CBK trims base lending rate to 9.75% amid growth concerns

CBK trims base lending rate to 9.75% amid growth concerns

CBK Governor Dr. Kamau Thugge

CBK Governor Dr. Kamau Thugge

The Central Bank of Kenya (CBK) has once again cut its benchmark lending rate—this time to 9.75 percent from 10 percent, as the banking sector regulator moves to stimulate private sector borrowing to spur a sluggish economy. 

CBK's cut on Tuesday marks the sixth consecutive policy meeting with a downward revision, implying that the Monetary Policy Committee (MPC) is signaling a continued shift toward pro-growth monetary easing amid easing inflation that dropped to 3.8 percent in May amid a fragile economic recovery.

According to the Central Bank, between February and April 2025, the banking sector experienced an uptick in non-performing loans cutting across trade, personal and household, tourism, as well as in the construction sector. The ratio of non-performing loans to gross loans in the country was at 17.6 percent in April.

"Growth in commercial bank lending to the private sector stood at 2 percent in May 2025 compared to 0.4 percent in April, and -2.9 percent in January 2025," CBK stated.

"There was scope for a further easing of the monetary policy stance to augment the previous policy actions aimed at stimulating lending by banks to the private sector and supporting economic activity," the bank statement signed off by CBK Governor Dr. Kamau Thugge stated in part.

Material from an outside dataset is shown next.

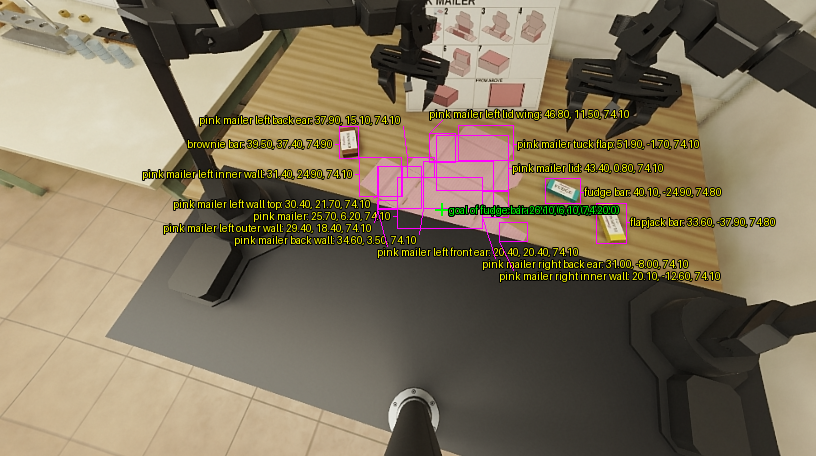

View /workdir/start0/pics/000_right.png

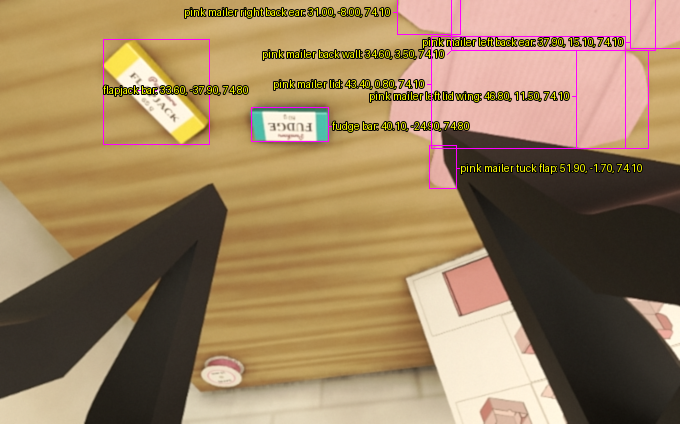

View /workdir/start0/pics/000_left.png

He added, "The MPC will closely monitor the impact of this policy decision as well as developments in the global and domestic economy and stands ready to take further action."

According to the Economic Survey 2025, Kenya's GDP growth slowed to 4.7 percent compared to 5.7 percent previously with marked contraction in many sectors of the economy.

This year, projections for economic growth show that the country could realize 5.2 percent uptick, reflecting a downward revision from 5.4 percent jump, with the dip attributable to negative impact of US trade tariffs.

In the CBK's survey on CEO in the leadup to Tuesday's announcement on rate cut, the captains of industries reported "subdued consumer demand, high cost of doing business and increased global uncertainties" which could negatively impact business activities in the country. 

The Kenya PMI fell into negative territory in May, as rising prices contributed to a drop in customer spending and weaker business activity. The downturn ended a seven-month run of improving business conditions, although the rate of decline was mild as businesses continued to raise their stock levels and employment.